Matters discussed in this announcement may constitute forward-looking statements. Forward-looking statements are statements that are not historical facts and may be identified by words such as "believe", "expect", "anticipate", "strategy", "intends", "estimate", "will", "may", "continue", "should" and similar expressions. The forward-looking statements in this release are based upon various assumptions, many of which are based, in turn, upon further assumptions. Although the Company believes that these assumptions were reasonable when made, these assumptions are inherently subject to significant known and unknown risks, uncertainties, contingencies and other important factors which are difficult or impossible to predict and are beyond its control.

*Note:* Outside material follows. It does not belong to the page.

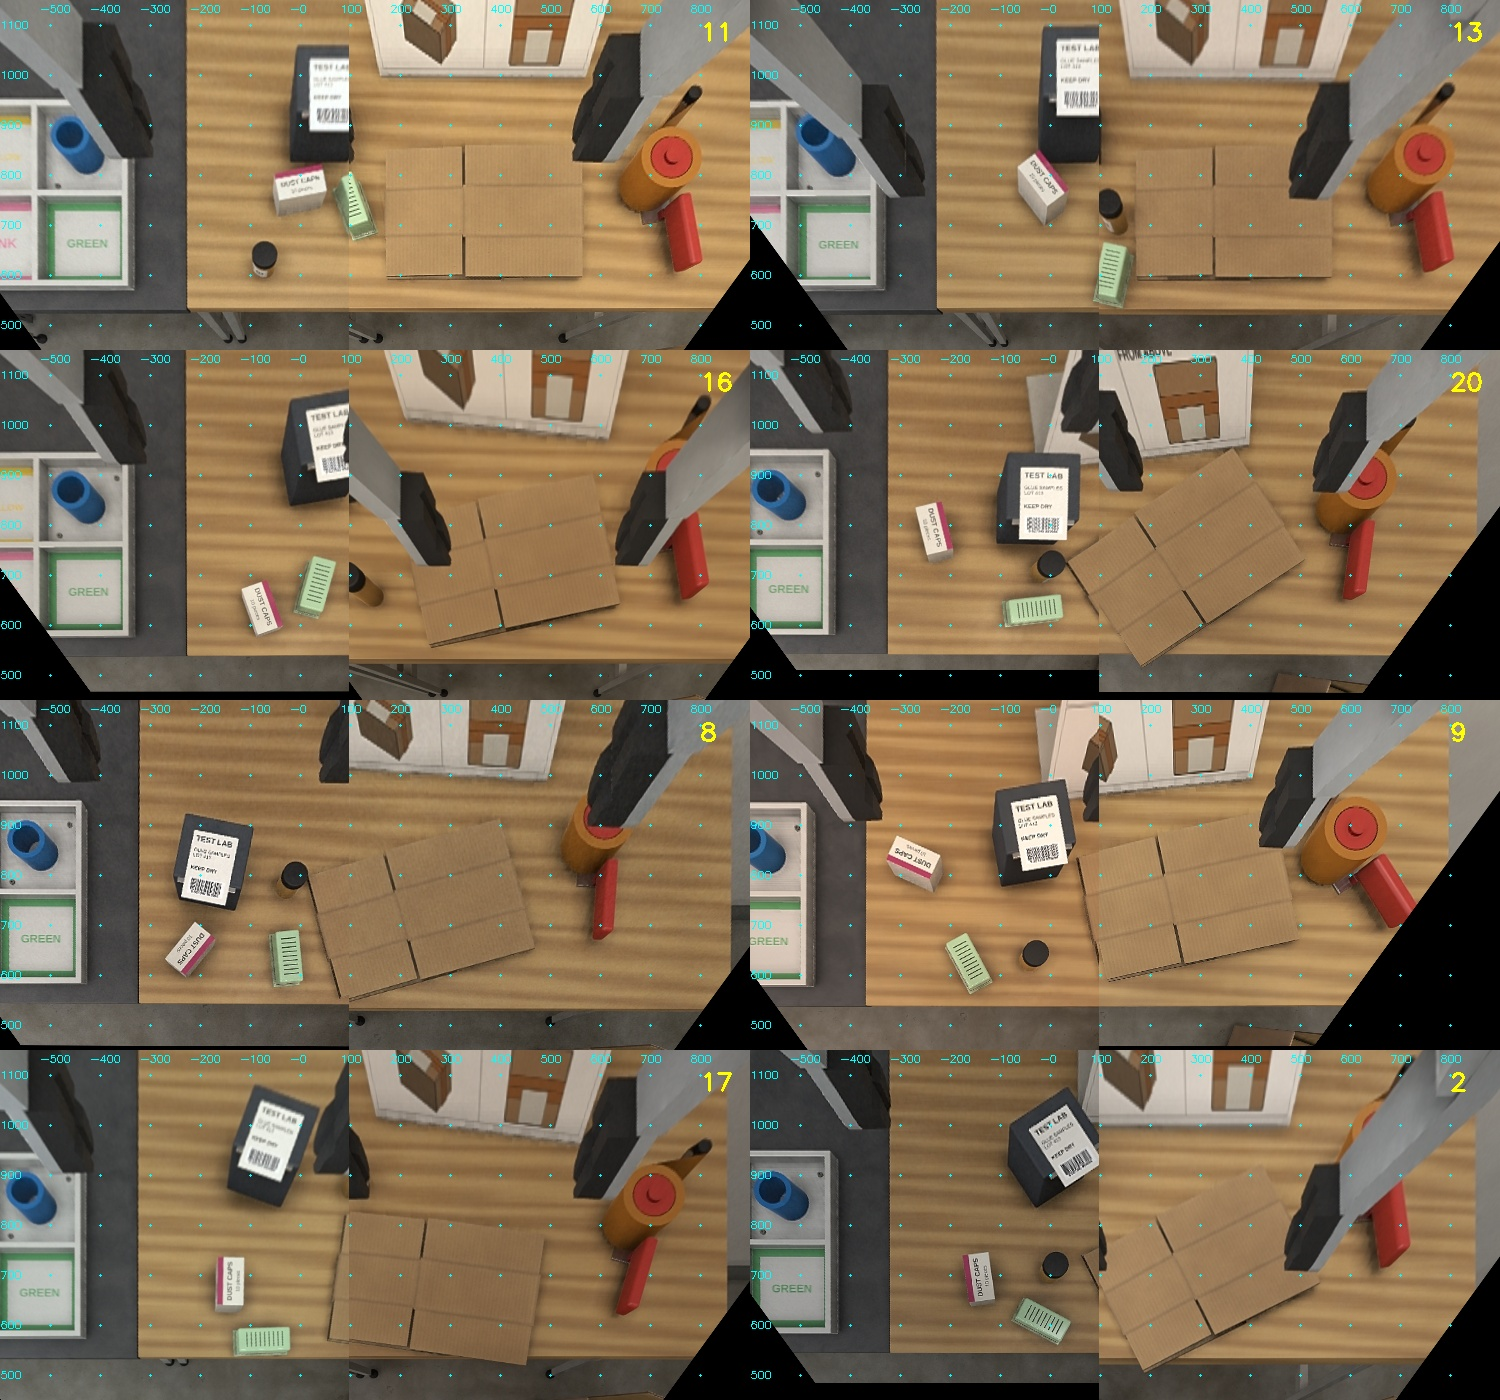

Actual events may differ significantly from any anticipated development due to a number of factors, including without limitation, changes in investment levels and need for the Company's services, changes in the general economic, political and market conditions in the markets in which the Company operate, the Company's ability to attract, retain and motivate qualified personnel, changes in the Company's ability to engage in commercially acceptable acquisitions and strategic investments, and changes in laws and regulation and the potential impact of legal proceedings and actions. Such risks, uncertainties, contingencies and other important factors could cause actual events to differ materially from the expectations expressed or implied in this release by such forward-looking statements. The Company does not provide any guarantees that the assumptions underlying the forward-looking statements in this announcement are free from errors nor does it accept any responsibility for the future accuracy of the opinions expressed in this announcement or any obligation to update or revise the statements in this announcement to reflect subsequent events. You should not place undue reliance on the forward-looking statements in this announcement. The information, opinions and forward-looking statements contained in this announcement speak only as at its date, and are subject to change without notice. The Company does not undertake any obligation to review, update, confirm, or to release publicly any revisions to any forward-looking statements to reflect events that occur or circumstances that arise in relation to the content of this announcement.